Ранняя поэзия Пушкина, органически связанная с французским поэтическим стилем XVII века, оказалась чуждой творческому строю молодого Блока.
3. Но попутно поэт-пушкинист разбрасывает ряд ценных замечаний о звуковой и метрической стороне раннего пушкинского стиха. Так, он отмечает преобладание плавных согласных в стихотворении «Лиле»; однозвучное повторение «торжественных слов» в «Унынии»: «…медлительно… мой… миг… множит… тяжкое… тревожит…»; инструментовку над в начальных строках «К ней», дающую впечатление печальной торжественности:
В печальной праздности я лиру забывал;
Воображение в мечтах не разгоралось… —
или, наконец, многократное повторение плавного л в вариантах «Слова милой» («…считая десятой строкой заглавие, не менее творческое, чем сами стихи»).
Интересны более обширные экскурсы в область формального анализа. В стихотворении «Окно» Блок отмечает разрыв между строфами, немногочисленность эпитетов, их свойство «не обессиливать стих», характерные признаки сентиментальной манеры.

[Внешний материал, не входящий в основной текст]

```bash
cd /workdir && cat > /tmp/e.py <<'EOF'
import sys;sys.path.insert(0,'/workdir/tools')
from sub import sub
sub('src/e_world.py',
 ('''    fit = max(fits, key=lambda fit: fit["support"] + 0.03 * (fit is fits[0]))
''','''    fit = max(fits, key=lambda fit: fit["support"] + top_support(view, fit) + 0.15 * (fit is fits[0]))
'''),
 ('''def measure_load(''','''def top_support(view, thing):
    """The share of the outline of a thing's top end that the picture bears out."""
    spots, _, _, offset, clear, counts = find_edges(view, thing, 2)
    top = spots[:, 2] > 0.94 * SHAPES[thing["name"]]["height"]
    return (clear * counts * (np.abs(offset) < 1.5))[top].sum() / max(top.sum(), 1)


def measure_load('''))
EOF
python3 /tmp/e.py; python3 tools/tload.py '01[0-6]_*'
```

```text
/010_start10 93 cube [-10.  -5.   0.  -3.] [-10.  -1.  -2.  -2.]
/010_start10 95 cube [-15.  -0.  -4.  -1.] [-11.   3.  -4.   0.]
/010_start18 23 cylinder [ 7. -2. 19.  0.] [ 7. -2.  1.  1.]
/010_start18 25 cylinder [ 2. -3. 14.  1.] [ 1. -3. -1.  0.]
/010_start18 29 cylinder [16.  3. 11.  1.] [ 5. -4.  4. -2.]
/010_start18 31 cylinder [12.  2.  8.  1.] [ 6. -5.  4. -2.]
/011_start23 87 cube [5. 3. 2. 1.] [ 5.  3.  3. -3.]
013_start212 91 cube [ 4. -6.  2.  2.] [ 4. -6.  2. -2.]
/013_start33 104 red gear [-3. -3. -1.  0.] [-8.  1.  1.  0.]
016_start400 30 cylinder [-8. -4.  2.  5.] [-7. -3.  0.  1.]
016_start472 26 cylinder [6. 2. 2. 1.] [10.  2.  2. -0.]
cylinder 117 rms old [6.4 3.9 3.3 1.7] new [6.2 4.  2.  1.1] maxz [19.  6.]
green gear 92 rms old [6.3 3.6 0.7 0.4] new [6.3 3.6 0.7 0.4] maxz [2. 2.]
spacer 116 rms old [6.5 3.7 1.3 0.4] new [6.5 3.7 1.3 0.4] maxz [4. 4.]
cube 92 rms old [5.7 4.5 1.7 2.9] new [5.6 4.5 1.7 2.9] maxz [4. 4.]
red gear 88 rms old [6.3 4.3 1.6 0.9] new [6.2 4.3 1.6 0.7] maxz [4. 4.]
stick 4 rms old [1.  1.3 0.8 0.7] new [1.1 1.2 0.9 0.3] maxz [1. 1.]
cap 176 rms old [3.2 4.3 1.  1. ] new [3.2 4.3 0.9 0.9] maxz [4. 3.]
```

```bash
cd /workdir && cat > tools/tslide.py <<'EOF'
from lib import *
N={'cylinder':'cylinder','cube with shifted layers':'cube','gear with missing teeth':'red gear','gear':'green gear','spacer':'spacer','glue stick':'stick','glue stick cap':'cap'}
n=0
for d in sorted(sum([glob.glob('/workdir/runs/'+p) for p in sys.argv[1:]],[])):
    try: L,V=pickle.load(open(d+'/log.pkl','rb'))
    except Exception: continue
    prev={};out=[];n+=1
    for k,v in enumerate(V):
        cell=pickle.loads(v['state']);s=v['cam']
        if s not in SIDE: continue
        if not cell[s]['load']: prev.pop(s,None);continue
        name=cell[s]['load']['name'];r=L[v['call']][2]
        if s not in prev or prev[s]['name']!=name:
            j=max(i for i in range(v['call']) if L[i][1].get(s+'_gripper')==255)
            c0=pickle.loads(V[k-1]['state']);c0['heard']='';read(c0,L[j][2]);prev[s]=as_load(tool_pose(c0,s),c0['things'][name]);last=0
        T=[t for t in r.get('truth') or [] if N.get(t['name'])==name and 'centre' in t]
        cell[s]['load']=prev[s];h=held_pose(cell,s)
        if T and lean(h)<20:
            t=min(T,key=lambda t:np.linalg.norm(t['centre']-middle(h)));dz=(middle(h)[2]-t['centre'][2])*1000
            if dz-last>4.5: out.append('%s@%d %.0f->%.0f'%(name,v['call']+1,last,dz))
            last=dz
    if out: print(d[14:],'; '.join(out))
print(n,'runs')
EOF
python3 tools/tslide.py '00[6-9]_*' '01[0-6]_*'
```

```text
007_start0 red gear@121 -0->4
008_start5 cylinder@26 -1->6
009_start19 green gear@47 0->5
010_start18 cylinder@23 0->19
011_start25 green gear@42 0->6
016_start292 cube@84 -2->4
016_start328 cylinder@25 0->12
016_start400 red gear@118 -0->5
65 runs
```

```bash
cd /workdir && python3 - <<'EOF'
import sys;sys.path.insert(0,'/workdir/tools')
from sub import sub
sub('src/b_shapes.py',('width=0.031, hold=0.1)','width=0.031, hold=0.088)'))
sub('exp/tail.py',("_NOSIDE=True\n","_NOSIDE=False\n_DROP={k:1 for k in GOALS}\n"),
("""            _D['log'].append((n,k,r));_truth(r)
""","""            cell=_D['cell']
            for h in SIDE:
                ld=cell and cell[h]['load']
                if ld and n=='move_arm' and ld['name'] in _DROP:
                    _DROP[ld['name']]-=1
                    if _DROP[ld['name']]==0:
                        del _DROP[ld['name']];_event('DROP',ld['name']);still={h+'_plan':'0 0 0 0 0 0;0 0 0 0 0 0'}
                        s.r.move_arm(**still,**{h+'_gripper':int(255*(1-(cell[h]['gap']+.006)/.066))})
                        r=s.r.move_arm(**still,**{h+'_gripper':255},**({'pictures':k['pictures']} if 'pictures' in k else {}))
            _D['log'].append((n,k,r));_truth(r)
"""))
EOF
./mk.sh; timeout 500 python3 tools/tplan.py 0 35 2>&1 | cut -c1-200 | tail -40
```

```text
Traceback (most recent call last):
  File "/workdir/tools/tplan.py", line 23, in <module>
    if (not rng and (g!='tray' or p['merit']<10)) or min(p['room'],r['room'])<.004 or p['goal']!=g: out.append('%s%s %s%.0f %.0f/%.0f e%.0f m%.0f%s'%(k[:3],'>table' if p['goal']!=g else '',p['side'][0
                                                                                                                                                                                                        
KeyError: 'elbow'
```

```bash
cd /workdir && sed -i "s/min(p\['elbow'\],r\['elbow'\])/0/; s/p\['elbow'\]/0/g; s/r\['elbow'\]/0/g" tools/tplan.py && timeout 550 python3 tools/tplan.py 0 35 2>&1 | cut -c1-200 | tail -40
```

Отвечая Шевыреву, усомнившемуся в подлинности стихотворения «К Наташе», Блок отмечает, что «небрежность в рифмах скорее подчеркивает свежесть и легкость образов, так свойственную Пушкину, а простота и краткость выражений заставляют забывать чисто внешнее сходство с Дмитриевым или Мелецким».
Наконец, анализируя стихотворение «Осеннее утро», Блок дает обширный стилистический комментарий:
«Из исправлений видно, что Пушкин исключил неловкие выражения и шероховатости стиха. Заботясь об единстве картин, он заменил „волны охладелые“ – „нивами пожелтелыми“, но зато, в ущерб конкретности, написал „мертвый лист“ вместо „желтый лист“, по-видимому только для того, чтобы не повторялось слово „желтый“ в двух стихах, стоящих рядом. Отметим еще замену архаического родительного падежа… Во всяком случае, видно, что Пушкин не придавал большого значения „Осеннему утру“ и писал его без „холода вдохновения“. Только в отдельных стихах слышится стремительность и сжатость пушкинского стиха, и в одном из них – любимая поэтом и свойственная преимущественно лирике замена наречия прилагательным» и проч.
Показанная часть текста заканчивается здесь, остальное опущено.